Entrada con memorial de un preso en la cárcel de Pitesti, Rumania.Raúl Sánchez Costa

A una escala menor aunque con el mismo propósito, el Memorial de la Prisión de Pitesti revive a través de testimonios el martirio vivido por unos 600 estudiantes que fueron atormentados física y psicológicamente entre noviembre de 1949 y mayo de 1951. Un agente de la KGB implementó el conocido como Experimento Pitesti, que consistía en obligar mediante la violencia a ser no solo informadores sino torturadores. Precisamente, una de las víctimas acabó convirtiéndose en uno de los máximos responsables del atroz ensayo, el más terrorífico del bloque de la Europa del Este. “Si se logra incluir como patrimonio universal, nadie pondrá en duda la importancia de estos lugares”, confía María Axinte, que inició este proyecto por iniciativa propia hace diez años. “Fueron torturados y forzados a repudiar a sus familiares, amigos y principios para demostrar que se habían transformado en personas nuevas y en agresores de otras víctimas”, cuenta Axinte, antes de enseñar la sala donde se practicaban actos satánicos y ahora transmutada en un lugar de culto religioso: “Fue una operación diabólica de despersonalización, de destrucción de uno mismo y de asesinato moral”.

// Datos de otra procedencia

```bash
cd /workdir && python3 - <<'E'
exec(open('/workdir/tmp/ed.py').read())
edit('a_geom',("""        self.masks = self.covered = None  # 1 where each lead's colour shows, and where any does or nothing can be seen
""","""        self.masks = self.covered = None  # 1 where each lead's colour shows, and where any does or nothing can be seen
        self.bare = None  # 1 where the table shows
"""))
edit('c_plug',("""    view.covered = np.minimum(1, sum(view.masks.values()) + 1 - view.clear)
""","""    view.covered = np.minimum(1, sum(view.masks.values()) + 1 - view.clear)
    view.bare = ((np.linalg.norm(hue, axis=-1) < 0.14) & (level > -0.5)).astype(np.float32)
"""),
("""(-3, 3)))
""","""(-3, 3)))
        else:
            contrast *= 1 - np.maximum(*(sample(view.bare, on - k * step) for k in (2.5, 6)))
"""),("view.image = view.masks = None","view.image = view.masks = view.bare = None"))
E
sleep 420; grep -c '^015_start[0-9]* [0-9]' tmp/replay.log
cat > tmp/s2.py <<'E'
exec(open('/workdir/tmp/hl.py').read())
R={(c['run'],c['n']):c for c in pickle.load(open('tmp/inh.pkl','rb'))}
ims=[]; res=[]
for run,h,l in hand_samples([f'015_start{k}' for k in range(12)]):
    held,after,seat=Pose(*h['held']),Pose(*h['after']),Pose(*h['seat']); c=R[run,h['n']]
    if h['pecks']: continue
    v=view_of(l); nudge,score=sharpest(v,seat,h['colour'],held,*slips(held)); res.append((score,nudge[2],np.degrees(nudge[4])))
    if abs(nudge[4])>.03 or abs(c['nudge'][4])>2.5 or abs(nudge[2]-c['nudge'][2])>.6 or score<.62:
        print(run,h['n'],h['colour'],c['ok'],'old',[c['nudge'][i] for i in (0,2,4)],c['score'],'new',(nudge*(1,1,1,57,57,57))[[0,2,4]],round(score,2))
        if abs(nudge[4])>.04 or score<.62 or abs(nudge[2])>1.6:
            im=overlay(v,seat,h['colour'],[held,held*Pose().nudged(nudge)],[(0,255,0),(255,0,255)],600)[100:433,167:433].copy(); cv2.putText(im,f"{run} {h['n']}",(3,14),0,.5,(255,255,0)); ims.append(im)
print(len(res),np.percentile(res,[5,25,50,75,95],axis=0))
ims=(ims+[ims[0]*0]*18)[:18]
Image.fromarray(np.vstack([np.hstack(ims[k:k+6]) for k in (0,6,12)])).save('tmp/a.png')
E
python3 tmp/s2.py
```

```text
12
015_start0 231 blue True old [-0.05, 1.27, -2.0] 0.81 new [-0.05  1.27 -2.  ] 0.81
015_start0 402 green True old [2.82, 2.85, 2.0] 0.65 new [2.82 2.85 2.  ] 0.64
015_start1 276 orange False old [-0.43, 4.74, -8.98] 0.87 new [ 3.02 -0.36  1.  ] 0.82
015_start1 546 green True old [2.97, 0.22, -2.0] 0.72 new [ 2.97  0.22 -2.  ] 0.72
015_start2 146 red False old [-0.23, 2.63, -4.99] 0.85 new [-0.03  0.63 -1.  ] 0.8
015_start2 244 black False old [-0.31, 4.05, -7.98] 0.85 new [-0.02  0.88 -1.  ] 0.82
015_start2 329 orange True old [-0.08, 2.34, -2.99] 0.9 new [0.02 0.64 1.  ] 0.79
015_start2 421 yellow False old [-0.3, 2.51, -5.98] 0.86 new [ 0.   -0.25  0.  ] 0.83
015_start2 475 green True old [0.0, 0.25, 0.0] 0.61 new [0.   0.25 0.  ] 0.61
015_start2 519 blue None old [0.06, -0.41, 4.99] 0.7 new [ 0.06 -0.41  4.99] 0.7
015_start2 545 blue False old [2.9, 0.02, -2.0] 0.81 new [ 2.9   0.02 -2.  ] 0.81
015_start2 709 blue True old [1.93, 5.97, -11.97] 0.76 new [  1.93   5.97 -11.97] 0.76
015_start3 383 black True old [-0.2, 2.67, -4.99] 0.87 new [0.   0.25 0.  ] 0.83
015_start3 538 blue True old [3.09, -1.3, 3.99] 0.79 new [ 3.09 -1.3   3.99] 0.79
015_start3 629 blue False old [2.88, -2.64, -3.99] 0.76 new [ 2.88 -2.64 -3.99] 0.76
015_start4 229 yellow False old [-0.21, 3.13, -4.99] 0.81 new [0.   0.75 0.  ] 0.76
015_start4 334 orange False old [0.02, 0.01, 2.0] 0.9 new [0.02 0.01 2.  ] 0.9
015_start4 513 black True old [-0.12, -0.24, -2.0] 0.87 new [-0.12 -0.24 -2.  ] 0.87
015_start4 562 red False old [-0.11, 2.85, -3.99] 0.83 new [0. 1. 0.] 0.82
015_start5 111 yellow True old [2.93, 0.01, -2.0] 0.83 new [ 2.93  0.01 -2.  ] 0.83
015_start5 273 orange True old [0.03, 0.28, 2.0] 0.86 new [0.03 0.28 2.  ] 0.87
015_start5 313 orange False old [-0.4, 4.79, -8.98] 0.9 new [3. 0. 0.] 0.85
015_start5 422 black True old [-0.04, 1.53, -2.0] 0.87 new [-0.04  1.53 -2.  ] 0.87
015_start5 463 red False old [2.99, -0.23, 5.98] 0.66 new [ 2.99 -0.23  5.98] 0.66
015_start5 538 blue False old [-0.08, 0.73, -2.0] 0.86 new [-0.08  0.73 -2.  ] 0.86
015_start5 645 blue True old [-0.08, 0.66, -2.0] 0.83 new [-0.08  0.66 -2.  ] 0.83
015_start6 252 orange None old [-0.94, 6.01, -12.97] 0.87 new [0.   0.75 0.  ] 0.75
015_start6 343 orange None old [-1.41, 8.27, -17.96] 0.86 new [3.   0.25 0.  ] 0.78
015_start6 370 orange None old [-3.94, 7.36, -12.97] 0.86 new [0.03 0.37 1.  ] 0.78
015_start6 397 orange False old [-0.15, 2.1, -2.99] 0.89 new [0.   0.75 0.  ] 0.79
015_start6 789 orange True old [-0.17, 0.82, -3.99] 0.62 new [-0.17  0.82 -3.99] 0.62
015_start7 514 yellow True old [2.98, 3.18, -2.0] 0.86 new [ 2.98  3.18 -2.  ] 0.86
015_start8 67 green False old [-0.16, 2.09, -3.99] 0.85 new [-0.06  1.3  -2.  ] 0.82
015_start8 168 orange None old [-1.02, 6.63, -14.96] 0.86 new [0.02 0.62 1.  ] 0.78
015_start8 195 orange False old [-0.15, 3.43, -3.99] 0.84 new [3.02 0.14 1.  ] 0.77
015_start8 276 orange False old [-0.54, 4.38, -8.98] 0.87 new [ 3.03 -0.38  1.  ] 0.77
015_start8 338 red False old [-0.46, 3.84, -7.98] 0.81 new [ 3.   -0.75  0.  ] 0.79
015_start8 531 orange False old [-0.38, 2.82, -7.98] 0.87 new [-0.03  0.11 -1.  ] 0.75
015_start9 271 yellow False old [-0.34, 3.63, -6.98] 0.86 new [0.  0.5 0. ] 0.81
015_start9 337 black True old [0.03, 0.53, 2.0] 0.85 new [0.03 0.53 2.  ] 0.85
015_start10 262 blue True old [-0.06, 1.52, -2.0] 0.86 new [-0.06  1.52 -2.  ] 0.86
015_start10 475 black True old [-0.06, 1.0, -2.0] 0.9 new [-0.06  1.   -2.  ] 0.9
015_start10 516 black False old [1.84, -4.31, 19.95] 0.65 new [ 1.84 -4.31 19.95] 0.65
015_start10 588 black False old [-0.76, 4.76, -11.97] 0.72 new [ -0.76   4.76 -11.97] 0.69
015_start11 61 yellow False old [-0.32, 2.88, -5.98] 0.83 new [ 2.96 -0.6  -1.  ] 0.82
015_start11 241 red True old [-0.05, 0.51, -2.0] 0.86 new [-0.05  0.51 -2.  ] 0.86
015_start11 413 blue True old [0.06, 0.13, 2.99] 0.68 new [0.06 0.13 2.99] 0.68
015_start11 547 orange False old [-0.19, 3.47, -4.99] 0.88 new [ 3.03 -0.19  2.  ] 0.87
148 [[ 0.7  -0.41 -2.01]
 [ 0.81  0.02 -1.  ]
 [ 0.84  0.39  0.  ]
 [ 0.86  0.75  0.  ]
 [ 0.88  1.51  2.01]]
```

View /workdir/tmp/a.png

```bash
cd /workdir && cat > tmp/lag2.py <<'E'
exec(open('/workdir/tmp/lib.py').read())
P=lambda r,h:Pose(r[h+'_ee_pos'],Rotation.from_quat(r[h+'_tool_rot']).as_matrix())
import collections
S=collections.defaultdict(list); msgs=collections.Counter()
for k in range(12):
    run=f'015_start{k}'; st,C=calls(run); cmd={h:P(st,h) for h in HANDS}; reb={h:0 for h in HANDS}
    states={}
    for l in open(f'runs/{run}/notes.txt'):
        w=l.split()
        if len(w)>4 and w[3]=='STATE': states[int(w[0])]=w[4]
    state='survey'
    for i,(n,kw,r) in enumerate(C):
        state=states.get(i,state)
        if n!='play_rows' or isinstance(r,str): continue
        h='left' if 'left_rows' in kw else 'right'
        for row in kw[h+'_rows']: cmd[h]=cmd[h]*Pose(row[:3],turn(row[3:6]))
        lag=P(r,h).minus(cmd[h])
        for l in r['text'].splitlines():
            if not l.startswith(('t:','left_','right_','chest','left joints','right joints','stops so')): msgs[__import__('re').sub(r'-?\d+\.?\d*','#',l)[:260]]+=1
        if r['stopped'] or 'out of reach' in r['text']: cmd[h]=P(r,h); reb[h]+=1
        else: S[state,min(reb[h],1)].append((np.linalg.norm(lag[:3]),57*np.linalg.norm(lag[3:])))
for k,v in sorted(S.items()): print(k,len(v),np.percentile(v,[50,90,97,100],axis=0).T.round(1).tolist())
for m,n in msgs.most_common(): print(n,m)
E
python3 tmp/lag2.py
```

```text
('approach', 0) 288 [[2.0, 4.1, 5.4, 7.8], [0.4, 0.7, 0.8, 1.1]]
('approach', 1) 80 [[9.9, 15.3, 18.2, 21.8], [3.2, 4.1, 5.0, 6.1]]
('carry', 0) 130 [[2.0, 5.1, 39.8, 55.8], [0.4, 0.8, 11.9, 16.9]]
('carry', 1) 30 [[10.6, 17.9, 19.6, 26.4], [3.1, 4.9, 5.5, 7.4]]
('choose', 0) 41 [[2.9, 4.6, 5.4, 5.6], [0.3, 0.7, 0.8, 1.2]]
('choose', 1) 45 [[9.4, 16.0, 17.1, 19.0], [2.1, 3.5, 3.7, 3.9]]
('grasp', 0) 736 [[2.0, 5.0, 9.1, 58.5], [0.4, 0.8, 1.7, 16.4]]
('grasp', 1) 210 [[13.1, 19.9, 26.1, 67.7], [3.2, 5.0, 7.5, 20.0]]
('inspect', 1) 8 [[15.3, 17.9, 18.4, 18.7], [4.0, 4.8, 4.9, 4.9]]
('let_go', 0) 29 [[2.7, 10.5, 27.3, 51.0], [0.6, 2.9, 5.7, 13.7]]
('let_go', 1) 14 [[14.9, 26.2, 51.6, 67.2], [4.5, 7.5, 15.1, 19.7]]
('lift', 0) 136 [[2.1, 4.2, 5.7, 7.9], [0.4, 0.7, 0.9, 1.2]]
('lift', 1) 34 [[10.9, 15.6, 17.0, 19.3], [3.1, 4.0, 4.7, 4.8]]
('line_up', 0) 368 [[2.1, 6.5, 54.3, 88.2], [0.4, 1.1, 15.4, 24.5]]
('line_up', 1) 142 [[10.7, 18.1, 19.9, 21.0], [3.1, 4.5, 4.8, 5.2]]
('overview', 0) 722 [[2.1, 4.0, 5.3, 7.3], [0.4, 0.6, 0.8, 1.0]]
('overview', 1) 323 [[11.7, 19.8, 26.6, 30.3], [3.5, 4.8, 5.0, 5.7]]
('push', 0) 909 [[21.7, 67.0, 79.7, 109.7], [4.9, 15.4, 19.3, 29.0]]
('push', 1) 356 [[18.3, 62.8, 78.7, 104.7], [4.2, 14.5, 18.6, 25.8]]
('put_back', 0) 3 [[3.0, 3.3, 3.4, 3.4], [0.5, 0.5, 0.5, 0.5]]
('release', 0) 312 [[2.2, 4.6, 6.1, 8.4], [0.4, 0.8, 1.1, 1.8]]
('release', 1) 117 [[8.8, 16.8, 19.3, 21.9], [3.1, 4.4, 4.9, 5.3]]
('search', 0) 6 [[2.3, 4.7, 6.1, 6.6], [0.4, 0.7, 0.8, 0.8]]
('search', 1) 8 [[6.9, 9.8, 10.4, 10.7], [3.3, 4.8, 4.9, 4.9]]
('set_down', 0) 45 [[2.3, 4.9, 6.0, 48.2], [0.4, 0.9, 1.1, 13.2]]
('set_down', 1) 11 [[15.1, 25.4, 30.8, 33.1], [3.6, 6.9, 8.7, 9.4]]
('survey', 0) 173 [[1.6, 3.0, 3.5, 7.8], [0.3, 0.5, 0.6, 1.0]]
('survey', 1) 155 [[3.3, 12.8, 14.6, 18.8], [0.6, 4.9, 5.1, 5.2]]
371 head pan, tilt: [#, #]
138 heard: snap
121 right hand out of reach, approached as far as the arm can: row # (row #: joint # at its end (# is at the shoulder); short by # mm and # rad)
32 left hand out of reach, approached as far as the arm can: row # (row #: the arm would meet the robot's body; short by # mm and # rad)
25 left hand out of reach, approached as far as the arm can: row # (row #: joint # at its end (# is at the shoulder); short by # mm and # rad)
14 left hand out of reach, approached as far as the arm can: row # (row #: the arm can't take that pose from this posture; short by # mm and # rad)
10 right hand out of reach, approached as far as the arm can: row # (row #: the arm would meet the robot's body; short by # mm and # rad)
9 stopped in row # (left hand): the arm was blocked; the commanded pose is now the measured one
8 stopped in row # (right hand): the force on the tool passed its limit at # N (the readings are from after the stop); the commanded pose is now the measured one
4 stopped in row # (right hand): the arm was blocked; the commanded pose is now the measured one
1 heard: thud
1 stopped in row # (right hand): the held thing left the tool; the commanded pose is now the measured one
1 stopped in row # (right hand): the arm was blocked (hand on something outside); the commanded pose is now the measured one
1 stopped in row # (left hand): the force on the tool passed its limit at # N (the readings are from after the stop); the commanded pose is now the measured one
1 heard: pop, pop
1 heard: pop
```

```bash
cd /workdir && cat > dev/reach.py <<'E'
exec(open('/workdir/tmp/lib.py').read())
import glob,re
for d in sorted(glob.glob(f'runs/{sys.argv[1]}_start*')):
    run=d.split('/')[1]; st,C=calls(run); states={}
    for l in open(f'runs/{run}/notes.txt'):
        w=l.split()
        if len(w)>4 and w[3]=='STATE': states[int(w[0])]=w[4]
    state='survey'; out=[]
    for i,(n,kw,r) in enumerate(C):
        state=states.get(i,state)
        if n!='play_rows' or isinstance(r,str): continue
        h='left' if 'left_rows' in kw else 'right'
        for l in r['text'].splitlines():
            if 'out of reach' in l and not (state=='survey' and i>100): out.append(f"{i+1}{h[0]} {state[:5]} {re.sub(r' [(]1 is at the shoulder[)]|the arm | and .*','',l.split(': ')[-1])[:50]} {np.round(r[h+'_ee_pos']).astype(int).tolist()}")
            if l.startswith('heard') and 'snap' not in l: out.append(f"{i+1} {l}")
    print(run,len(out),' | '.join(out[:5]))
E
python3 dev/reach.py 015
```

Este experimento finalizó tras una investigación criminal por la presión internacional y un seudo macroproceso entre 1953 y 1954, sin condenar a sus verdaderos creadores. Sin embargo, el método de sometimiento en masa a través del chantaje psicológico y la agresión subliminal siguió vigente durante el régimen. Esta antigua cárcel, clasificada el año pasado como monumento histórico, acoge cada año a unos 10.000 visitantes. Pero su fundadora, de 34 años, aún lamenta “la falta de interés del Estado y la falta de comprensión” de un pasado que moldea la mentalidad de los ciudadanos.